“Toxic gas detectors are commonly used throughout the workplace to warn of potentially harmful exposure to personnel and dangerous gas leaks; they play a valuable role in risk mitigation. Gas detection constitutes an important layer of protection in process facilities. They are also employed in a domestic environment, principally for the detection of carbon monoxide.
Inside plant, gas detectors are important to detect escapes of flammable or toxic cloud and to trigger mitigative devices such as water curtain or deluge system to protect work force and equipment and to prevent potential domino effects.
While effective technology exists for gas detection, placement of gas detectors is especially difficult due to the large number of variables that influence the risk associated with gas leaks; these include leak conditions, fluid properties and dispersion characteristics, process equipment geometry, detection equipment, and environmental factors.

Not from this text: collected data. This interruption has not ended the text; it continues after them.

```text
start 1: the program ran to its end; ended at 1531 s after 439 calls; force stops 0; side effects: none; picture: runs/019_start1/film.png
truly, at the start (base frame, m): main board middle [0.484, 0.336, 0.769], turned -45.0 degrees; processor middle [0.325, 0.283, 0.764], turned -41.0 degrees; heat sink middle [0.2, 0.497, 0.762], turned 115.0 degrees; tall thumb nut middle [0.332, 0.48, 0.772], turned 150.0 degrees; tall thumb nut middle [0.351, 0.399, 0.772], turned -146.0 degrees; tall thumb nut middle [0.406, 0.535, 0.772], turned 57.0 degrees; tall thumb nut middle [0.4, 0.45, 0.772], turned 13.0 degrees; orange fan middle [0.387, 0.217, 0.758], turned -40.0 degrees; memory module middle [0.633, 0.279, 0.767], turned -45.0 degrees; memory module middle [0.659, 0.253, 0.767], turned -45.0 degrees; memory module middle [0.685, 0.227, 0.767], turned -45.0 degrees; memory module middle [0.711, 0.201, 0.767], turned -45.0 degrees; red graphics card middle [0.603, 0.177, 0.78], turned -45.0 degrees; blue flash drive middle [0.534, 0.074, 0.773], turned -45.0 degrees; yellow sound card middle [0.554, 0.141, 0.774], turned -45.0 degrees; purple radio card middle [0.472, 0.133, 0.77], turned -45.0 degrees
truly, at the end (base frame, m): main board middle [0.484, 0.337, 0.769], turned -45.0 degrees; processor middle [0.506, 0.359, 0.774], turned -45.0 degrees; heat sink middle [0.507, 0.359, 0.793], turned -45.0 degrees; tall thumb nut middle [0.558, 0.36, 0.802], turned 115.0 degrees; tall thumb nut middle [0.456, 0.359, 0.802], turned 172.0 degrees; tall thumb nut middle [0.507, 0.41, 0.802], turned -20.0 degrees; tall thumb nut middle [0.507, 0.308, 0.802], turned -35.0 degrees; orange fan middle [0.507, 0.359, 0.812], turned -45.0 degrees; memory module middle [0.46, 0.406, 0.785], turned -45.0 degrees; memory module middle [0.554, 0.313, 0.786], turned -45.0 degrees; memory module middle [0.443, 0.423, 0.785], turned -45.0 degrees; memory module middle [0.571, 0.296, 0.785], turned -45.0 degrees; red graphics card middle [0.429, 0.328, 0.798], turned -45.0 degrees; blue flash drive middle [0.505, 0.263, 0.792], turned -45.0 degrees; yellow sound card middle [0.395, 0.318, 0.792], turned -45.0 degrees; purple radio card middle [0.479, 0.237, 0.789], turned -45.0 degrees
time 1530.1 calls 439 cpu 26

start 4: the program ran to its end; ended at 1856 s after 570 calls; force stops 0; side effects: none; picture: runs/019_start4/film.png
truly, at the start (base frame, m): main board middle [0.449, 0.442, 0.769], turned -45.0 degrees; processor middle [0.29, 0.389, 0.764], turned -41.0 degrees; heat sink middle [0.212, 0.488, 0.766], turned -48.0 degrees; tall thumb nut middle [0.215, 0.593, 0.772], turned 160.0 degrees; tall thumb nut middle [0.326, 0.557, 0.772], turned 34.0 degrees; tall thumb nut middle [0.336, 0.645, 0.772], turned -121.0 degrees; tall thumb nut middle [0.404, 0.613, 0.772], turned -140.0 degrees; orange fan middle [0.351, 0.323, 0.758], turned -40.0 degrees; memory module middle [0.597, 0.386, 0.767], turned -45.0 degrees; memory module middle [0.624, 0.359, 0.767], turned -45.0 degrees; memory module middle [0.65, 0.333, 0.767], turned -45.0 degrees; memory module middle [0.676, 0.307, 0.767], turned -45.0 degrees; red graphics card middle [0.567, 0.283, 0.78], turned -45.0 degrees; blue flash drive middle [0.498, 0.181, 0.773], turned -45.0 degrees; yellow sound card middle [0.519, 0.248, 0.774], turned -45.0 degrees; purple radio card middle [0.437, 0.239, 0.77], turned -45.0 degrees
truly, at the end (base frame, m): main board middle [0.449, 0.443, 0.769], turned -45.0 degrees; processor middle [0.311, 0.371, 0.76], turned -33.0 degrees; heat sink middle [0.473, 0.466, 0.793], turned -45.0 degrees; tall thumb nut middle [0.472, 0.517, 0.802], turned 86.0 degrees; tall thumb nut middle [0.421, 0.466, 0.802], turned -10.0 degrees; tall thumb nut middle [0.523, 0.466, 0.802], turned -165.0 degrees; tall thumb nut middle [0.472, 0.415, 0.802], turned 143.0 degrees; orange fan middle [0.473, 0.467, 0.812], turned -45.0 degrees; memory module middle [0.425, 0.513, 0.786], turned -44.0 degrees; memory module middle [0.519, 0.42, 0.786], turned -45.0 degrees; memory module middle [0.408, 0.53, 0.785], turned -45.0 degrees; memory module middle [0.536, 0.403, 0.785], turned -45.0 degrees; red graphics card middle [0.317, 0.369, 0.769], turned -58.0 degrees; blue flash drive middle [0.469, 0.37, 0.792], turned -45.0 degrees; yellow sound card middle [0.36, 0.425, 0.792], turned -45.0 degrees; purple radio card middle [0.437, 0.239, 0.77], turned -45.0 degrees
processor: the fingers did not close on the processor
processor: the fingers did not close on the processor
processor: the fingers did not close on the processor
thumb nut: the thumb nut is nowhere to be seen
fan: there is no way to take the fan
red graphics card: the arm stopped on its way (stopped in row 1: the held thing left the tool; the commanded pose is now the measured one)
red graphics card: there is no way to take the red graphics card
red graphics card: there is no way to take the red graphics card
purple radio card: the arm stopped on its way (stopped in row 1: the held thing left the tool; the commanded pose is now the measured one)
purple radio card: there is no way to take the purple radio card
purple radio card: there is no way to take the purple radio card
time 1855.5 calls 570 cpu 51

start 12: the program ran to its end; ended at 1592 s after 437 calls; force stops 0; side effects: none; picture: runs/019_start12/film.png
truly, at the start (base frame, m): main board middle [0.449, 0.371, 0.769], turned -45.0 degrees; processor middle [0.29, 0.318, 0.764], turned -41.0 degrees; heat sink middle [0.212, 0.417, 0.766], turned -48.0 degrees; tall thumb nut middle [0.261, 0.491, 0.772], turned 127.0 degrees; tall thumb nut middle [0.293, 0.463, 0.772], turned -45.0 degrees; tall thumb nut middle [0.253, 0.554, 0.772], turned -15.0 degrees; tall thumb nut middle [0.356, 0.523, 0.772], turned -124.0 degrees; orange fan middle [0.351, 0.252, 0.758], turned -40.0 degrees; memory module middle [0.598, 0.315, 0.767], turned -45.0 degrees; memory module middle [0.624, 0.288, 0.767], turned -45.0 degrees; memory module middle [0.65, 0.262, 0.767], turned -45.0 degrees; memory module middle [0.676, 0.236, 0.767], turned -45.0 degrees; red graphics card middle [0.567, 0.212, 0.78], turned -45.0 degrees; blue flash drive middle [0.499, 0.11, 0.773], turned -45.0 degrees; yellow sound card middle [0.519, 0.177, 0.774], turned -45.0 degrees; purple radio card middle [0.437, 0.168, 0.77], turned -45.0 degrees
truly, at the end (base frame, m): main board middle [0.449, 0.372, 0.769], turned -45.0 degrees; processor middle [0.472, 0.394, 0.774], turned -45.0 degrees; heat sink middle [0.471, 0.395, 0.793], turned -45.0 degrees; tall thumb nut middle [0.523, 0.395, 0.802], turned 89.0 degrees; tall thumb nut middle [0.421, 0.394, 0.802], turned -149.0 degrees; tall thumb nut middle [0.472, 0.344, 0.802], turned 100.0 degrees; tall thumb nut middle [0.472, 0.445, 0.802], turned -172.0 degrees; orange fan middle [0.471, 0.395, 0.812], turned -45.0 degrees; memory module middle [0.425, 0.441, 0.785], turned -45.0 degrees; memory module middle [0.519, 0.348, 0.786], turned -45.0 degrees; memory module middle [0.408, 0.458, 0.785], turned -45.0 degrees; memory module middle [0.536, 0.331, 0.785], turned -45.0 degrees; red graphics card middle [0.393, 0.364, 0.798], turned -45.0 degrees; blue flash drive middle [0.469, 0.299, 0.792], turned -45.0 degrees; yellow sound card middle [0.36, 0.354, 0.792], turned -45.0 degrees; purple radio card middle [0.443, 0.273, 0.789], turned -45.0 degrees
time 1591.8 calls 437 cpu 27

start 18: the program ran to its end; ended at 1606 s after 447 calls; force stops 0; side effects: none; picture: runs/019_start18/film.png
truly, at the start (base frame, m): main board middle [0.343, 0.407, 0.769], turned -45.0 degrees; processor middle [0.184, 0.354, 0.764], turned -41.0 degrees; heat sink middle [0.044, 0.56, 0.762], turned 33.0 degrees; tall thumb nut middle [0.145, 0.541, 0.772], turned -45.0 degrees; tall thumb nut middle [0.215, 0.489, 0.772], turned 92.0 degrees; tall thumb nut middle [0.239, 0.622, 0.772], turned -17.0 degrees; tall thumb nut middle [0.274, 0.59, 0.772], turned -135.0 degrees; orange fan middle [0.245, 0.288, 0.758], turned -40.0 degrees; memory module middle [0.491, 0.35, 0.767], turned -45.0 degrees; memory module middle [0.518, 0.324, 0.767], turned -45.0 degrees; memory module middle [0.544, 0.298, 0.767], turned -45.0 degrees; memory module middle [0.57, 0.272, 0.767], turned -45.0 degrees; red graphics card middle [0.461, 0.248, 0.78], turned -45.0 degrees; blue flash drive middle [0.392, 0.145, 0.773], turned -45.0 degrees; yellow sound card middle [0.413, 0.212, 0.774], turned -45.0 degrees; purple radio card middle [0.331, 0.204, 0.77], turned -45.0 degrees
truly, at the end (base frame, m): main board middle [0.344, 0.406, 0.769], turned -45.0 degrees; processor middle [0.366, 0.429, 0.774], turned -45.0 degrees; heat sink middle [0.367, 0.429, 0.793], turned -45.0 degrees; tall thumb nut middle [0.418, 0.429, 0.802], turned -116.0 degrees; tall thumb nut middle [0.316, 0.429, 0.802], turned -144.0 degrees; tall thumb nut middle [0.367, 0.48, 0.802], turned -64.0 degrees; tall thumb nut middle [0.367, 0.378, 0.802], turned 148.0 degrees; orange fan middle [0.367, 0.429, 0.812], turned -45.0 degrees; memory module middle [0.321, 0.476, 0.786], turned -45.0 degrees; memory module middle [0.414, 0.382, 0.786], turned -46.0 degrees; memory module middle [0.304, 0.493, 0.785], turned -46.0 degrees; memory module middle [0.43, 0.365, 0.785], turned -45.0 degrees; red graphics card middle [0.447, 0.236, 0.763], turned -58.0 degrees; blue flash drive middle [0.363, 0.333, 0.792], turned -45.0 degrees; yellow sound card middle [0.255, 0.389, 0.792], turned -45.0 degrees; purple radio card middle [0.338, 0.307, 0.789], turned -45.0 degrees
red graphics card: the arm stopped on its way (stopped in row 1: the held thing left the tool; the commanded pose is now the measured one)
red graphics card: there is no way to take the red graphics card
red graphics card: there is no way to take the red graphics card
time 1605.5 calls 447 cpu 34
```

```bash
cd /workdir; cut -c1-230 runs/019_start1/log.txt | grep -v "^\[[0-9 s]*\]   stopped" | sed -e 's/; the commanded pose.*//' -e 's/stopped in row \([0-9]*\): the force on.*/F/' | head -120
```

Modeling of a chemical release is in general divided in two parts. First, “source modeling” takes into consideration characteristics of the mode of release such as type and size of rupture and geometric configuration of the container to predict the initial velocity and thermodynamic characteristics of the released pollutant. On the other hand, the atmospheric transport of the chemical cloud is treated as part of “dispersion modeling”, where atmospheric conditions, density of the cloud, and characteristics of the terrain where the dispersion occurs are utilized to predict the concentrations within the cloud as a function of distance and time.
A special problem in predicting dispersion is that many chemicals disperse as heavy gases. Heavy toxic and flammable gases are particularly hazardous because their properties of staying long near the ground and in low-wind speed condition diluting slowly.”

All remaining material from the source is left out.